Another issue vexing users is robot traffic.

“If I’ve got a robotic floor scrubber and it will be deployed, fully autonomous, it’s going to build its own map,” said panel moderator Tom Ryden, executive director of MassRobotics. “And I’ve got a robot from Waypoint that’s moving goods and then I’ve got another pallet [mover], they all build their own maps, and they’re using their own maps, they are independent. So, there is no one Google Map for all these. What kind of problems does that cause?”

Gerkey recalled the various robots at his hospital client in Singapore.

“Those robots are from different vendors, and so each one offers its own command-and-control system, the vendors have their own fleet-management systems, they don’t share maps, and they don’t talk to each other at all,” he said. “At best, they treat each other as obstacles to avoid, and that’s it.”

Said Walker, “The problem with not having the same map to share between them is you don’t have that common frame of reference, so that each robot can understand what you mean when the top-level fleet manager says, ‘There is something at the start of aisle five,’ everybody must know what aisle five means so they don’t send a robot there at that time.”

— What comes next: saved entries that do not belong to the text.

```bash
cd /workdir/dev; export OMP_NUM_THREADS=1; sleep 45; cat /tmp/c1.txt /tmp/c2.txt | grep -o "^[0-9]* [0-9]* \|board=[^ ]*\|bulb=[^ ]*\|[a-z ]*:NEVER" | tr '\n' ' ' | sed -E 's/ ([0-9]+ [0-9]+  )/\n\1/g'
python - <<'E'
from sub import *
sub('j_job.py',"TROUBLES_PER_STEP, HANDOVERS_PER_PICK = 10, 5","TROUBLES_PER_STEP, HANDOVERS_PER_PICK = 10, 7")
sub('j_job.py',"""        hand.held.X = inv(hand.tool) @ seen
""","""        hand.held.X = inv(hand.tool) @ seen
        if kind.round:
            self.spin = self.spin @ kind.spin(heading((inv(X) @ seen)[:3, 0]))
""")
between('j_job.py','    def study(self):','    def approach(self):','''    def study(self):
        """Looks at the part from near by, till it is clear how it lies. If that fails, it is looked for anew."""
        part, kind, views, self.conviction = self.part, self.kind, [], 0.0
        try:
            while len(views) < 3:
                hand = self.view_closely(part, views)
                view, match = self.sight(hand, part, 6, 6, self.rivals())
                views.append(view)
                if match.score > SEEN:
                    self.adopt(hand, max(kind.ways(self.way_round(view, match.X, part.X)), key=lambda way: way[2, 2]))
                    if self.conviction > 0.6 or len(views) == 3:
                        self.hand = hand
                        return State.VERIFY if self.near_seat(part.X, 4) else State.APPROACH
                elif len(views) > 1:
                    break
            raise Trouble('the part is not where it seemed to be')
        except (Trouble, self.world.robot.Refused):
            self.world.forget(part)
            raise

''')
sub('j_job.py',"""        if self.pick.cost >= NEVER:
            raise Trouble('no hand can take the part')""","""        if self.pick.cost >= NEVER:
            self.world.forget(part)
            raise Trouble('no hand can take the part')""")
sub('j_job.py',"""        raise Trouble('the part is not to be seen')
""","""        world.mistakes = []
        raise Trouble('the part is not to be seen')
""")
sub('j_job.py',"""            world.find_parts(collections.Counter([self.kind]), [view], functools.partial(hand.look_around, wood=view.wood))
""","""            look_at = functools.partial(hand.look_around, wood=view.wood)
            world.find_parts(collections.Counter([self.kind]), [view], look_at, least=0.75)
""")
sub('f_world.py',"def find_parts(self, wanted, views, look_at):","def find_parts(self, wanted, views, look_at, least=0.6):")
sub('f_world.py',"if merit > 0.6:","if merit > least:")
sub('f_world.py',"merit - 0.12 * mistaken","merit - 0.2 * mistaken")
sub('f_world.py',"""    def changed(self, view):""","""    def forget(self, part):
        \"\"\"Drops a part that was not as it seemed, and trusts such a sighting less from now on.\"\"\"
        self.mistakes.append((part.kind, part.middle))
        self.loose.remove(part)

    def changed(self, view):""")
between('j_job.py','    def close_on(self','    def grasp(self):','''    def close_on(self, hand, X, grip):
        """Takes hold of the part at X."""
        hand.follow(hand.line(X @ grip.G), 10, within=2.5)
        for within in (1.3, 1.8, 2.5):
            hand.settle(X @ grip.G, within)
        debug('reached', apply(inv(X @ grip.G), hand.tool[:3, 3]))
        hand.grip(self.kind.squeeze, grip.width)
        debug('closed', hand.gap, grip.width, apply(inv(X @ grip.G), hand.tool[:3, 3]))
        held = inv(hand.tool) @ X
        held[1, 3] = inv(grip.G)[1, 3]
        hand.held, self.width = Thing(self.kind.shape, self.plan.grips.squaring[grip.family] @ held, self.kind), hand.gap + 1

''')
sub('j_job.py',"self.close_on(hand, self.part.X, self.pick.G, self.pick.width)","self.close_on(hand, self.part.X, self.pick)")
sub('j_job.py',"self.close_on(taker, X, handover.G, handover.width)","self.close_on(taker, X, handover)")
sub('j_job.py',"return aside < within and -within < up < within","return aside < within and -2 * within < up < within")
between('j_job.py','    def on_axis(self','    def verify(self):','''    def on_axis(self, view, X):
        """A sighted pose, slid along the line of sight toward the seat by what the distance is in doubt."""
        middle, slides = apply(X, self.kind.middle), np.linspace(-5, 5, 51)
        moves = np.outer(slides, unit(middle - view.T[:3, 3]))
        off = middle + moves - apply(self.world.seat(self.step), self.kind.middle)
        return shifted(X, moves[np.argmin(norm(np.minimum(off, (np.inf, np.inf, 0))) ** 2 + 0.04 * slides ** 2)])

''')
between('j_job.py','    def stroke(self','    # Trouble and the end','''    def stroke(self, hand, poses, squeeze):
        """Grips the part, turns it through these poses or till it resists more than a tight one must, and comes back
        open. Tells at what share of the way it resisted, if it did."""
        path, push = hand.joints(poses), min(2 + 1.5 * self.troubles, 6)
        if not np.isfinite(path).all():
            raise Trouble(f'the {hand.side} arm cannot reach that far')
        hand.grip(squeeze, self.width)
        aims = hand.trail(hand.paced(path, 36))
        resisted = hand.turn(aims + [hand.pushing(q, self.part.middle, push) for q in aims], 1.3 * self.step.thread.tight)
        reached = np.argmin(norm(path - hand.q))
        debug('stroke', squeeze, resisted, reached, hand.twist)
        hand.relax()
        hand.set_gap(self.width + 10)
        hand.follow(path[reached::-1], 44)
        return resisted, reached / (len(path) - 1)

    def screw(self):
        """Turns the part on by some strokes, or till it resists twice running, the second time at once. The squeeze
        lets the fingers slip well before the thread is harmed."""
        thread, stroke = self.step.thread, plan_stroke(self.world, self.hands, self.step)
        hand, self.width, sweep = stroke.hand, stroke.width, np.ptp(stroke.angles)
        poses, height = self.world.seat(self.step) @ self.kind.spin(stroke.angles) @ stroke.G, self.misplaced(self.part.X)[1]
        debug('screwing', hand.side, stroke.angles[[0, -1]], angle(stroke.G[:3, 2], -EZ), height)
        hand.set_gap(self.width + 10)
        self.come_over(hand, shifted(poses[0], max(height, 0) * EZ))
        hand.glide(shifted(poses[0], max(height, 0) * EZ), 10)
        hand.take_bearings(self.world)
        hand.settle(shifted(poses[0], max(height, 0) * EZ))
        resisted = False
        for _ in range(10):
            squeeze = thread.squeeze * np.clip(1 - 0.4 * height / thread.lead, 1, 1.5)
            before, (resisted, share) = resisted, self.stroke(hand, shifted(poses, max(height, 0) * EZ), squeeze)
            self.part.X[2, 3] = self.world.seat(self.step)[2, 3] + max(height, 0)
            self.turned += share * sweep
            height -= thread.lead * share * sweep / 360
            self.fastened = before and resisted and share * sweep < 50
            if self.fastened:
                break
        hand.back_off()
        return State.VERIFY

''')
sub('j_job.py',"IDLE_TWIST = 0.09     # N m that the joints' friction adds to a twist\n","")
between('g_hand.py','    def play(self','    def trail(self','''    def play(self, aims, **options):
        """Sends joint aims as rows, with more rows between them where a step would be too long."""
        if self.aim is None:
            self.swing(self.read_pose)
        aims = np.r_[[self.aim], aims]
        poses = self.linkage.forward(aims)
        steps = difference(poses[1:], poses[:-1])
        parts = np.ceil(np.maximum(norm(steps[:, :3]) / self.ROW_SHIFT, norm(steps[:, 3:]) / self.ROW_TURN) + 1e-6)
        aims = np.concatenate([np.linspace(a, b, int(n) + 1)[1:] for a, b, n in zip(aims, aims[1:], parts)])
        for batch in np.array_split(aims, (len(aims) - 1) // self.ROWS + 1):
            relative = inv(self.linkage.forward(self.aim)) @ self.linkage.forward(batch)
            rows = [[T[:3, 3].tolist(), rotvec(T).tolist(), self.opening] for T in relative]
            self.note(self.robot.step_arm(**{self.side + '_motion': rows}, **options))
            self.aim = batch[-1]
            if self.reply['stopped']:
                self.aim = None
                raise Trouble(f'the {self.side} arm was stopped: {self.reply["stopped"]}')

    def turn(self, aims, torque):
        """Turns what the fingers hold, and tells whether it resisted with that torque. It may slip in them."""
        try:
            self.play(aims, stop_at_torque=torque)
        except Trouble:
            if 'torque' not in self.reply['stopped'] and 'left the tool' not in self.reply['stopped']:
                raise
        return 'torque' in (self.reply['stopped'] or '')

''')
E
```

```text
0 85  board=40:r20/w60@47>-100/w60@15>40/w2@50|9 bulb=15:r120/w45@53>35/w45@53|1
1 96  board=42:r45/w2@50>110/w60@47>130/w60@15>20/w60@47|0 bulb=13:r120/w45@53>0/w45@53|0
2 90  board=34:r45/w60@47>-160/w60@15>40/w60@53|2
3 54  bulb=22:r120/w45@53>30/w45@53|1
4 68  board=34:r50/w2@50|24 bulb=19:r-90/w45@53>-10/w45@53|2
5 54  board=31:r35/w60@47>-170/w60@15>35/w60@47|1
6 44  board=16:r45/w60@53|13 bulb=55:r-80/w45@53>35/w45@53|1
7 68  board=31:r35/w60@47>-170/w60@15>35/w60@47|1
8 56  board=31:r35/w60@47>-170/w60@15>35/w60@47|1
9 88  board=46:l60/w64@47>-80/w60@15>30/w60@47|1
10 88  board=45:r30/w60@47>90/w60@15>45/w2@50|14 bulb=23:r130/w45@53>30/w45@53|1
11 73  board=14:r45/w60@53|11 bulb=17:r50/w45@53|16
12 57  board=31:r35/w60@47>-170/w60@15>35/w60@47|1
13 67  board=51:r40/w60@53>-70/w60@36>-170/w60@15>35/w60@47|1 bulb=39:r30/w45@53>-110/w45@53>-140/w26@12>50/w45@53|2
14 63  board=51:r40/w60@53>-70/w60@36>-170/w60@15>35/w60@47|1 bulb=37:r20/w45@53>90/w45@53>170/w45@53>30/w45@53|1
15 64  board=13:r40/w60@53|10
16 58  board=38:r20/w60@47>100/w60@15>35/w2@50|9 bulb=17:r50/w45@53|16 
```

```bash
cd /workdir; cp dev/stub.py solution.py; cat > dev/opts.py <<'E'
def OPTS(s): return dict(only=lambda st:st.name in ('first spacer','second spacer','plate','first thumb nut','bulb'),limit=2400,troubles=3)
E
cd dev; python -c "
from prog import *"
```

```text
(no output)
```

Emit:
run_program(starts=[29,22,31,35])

One of the reasons shared mapping is so hard is that each robot makes its own map via onboard sensors. The map depends on where in space the sensor is. “If it’s a foot off the ground, it sees a bunch of tables,” Walker said. “If it’s four feet off the ground, it’s wide open. That difference is true at every level.”

A solution referenced in the standard is a common coordinate framework. With a framework in place, mathematics can help interpret the data from one robot for any other robot as long as they have some common coordinates. “So, basically, the standard is providing a common set of data from all of these platforms,” said Ryden. “You don’t have to have all the data, but if you have some of it, you make what data you do have available, and then some upper-level management software can be written to understand what AMRs you have on the floor, and then [can] create a common map or common view, so they understand the movements.”

AMRs also contend for charging space—and each uses unique charging equipment. The answer, Walker said, is to have universal wireless charging.

“Whoever shows up first [at a facility] puts in all the charging stations,” he said. “Whoever shows up second puts the wireless system on their robots, and then they can share these resources.”

Gerkey said his company has adopted interoperable wireless charging too. “We’re [also] working with a company that builds an aftermarket adapter kit that will make any AMR into a wirelessly chargeable one,” he said. “And the charging station has a vertical stage that brings the antenna up and down to match the height.”